Considering our patients with ICC during the pandemic year, numbers fell only slightly, with symptomatic presentations remaining the most frequent. This was not unexpected, as ICC is a tumour type not typically detected by surveillance. Those few cases that were detected by surveillance were in patients with an underlying cirrhosis. Unfortunately, 95% of the pandemic cases had stage III/IV ICC, compared with 72% previously, consequently with poorer survival.

Only 9% of the patients diagnosed with HCC contracted COVID-19, which may be attributable to the success of our government advising ‘shielding’ for patients with chronic liver disease. Emerging cumulative data does indicate that patients with chronic liver disease acquiring COVID-19 have a higher mortality risk.22 While COVID-19 infections and related deaths may have been higher without the measures taken, in our cohort patient deaths were consequent to advanced cancer stage. The risk of acquiring COVID-19 needs to be balanced against that of missed HCC diagnoses and lost opportunities for treatments. As awareness of guidance and numbers of adults vaccinated rises, the benefits of resuming routine care must be re-evaluated.
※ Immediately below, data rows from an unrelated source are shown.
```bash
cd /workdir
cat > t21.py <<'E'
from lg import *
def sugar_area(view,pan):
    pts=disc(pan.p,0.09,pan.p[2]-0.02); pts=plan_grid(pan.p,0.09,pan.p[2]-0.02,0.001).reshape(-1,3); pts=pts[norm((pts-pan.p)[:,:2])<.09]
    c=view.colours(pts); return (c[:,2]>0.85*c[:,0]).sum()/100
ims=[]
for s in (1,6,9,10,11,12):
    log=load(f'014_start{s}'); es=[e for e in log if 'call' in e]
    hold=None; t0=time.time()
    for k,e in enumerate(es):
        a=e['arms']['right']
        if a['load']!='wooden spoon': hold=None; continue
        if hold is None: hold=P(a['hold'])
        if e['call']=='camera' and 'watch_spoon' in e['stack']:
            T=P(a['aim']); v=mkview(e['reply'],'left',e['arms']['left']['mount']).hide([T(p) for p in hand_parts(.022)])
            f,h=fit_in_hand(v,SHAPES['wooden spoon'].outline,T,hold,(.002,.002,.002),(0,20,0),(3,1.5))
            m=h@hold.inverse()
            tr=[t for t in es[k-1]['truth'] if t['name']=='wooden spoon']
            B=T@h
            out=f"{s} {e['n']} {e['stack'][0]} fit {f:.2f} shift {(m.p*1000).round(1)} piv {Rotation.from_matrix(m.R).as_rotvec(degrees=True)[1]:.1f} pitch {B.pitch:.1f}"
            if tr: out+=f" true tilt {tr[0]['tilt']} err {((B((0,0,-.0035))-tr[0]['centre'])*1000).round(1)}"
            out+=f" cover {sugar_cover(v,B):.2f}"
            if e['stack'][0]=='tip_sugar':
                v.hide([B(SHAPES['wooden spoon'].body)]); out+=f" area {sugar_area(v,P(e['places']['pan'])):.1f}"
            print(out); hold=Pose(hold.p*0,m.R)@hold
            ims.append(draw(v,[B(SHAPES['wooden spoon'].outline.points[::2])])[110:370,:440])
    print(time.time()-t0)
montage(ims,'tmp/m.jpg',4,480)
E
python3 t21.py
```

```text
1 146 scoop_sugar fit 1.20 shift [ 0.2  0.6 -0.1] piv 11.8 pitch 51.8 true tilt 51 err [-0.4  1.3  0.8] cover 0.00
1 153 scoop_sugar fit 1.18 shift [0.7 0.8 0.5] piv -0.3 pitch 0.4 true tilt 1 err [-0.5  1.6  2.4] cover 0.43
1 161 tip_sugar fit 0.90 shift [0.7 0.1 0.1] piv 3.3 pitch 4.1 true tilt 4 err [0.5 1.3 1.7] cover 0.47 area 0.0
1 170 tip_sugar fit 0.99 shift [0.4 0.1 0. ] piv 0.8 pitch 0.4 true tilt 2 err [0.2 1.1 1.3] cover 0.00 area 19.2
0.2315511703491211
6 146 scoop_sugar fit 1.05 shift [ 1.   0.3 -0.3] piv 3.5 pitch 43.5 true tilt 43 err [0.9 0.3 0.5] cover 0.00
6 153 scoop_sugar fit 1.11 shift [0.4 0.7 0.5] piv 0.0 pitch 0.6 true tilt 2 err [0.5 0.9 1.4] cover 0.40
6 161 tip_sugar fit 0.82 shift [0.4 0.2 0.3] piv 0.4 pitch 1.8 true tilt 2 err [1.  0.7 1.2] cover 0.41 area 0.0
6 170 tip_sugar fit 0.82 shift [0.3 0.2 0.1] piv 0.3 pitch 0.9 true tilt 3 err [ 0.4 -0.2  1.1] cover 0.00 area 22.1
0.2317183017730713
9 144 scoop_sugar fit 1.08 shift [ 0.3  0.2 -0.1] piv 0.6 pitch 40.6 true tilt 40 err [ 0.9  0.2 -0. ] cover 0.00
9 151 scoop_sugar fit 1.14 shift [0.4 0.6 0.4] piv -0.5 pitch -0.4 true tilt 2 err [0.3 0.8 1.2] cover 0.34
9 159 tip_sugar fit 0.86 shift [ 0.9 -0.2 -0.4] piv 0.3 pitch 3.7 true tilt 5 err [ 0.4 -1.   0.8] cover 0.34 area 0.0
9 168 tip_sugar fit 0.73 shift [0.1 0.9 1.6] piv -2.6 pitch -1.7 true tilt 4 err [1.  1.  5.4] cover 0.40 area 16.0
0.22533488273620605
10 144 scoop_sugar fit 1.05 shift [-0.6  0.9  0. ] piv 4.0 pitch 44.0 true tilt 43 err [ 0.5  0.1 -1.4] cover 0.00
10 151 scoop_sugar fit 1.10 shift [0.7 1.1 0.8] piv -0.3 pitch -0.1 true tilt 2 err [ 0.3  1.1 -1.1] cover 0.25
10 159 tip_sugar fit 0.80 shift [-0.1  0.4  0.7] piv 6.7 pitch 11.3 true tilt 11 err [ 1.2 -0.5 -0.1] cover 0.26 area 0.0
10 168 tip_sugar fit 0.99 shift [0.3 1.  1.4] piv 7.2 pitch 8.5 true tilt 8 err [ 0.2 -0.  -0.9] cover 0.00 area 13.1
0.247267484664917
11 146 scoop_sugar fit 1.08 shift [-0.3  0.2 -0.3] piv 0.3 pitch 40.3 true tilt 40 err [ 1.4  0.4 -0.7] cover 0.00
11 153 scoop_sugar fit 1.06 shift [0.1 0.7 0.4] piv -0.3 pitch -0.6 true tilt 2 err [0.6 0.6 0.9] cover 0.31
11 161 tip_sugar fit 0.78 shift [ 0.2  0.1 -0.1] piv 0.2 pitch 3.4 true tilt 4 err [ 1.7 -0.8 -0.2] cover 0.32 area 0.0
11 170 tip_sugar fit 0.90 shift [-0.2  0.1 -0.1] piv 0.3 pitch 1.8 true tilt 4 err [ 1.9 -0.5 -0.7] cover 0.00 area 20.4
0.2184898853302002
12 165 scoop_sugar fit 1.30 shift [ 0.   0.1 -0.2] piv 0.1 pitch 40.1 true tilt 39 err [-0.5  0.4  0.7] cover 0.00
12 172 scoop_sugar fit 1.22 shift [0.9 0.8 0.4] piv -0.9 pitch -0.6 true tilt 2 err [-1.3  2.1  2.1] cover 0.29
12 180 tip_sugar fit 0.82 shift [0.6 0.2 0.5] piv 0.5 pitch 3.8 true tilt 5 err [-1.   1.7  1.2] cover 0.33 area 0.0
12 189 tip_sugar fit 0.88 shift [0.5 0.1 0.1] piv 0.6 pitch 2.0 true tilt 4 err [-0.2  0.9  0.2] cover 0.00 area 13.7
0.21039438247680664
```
In line with international consensus recommendations, we advise that HCC surveillance in patients with cirrhosis is resumed as rapidly as possible, with delays limited to under 2–3 months if possible.23 Our data support this, as this level of delay has not detrimentally impacted the outcome of those who have engaged with healthcare and attended for their delayed surveillance appointments. In addition, we wish to highlight to healthcare funders, the need to support both routine primary and secondary care services—given it was the proportion of cancers detected incidentally in our region that fell most markedly. Primary care services have been put under considerable strain as a result of the pandemic, with ongoing reductions in patient contact and negative impacts on the management of chronic diseases, which we associate with the loss of our incidental HCC cases.24 25 We advise that these services need urgent reinstatement and our now vaccinated patients should be encouraged to attend. Not only is the early detection of liver cancers associated with cure,26 there are now life-prolonging therapies available for those presenting with more advanced disease. Patients presenting to hospitals can benefit from treatments despite the pandemic—in line with established guidelines, with some adjustments, for example, first-line locoregional therapies rather than surgery and telemedicine appointments rather than face-to-face visits.23 27–29 While strict temporary measures can help to control the pandemic in the short term, we want to raise awareness of their detrimental impact if continued. By informing and educating healthcare authorities, service providers and patients, we hope to avert the numbers of patients dying with advanced stage liver cancer, without the opportunity for tertiary centre-led treatments or best supportive care.